FIG. 2 schematically shows portions of a second embodiment of the interface between microcontroller 102 and transceiver component 106. Elements in FIG. 2 that are the same as the elements from FIG. 1 are denoted by the same reference numerals in FIG. 2.
In addition to the first embodiment of the interface, in the second embodiment of the interface a second transceiver bus controller 302 is provided in transceiver component 106.

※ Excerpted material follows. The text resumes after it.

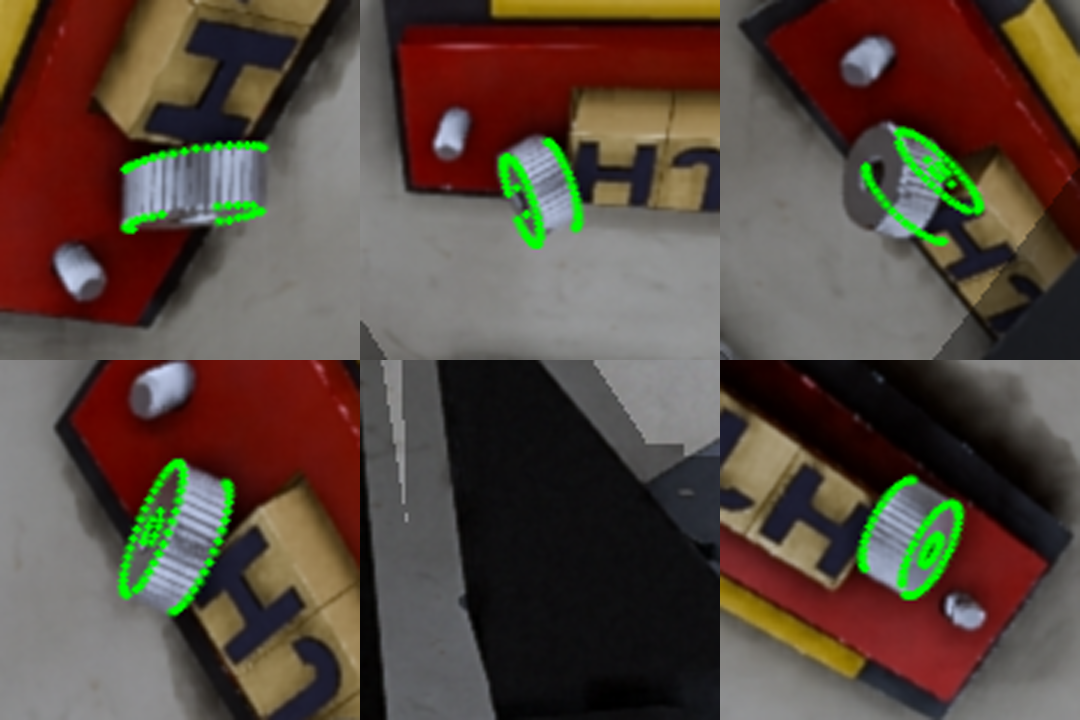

First transceiver bus controller 202 and second transceiver bus controller 302 are connected to each other via a first signal interface 304, error/overload, a second signal interface 306, sync_bit, and a third signal interface 308, Tx_ena. First signal interface 304 is used for bidirectional exchange of error information. Second signal interface 306 is used for transferring synchronization information from first transceiver bus controller 202 to second transceiver bus controller 302. Third signal interface 308 is used for transferring a control signal from first transceiver bus controller 202 to second transceiver bus controller 302. This is described below.
Second transceiver bus controller 302 is connected to system bus 140, and is controllable by processor 225 via system bus 140. A third communication input 310 of second transceiver bus controller 302 is connected to second output 126 of transceiver 118 via a third electrical line 312. A second communication output 314 of second transceiver bus controller 302 is connected to a fifth signal input 318 of a third logic component 320 via a fourth electrical line 316. Third logic component 320 is a first multiplexer 320, for example, and is referred to below as first multiplexer 320.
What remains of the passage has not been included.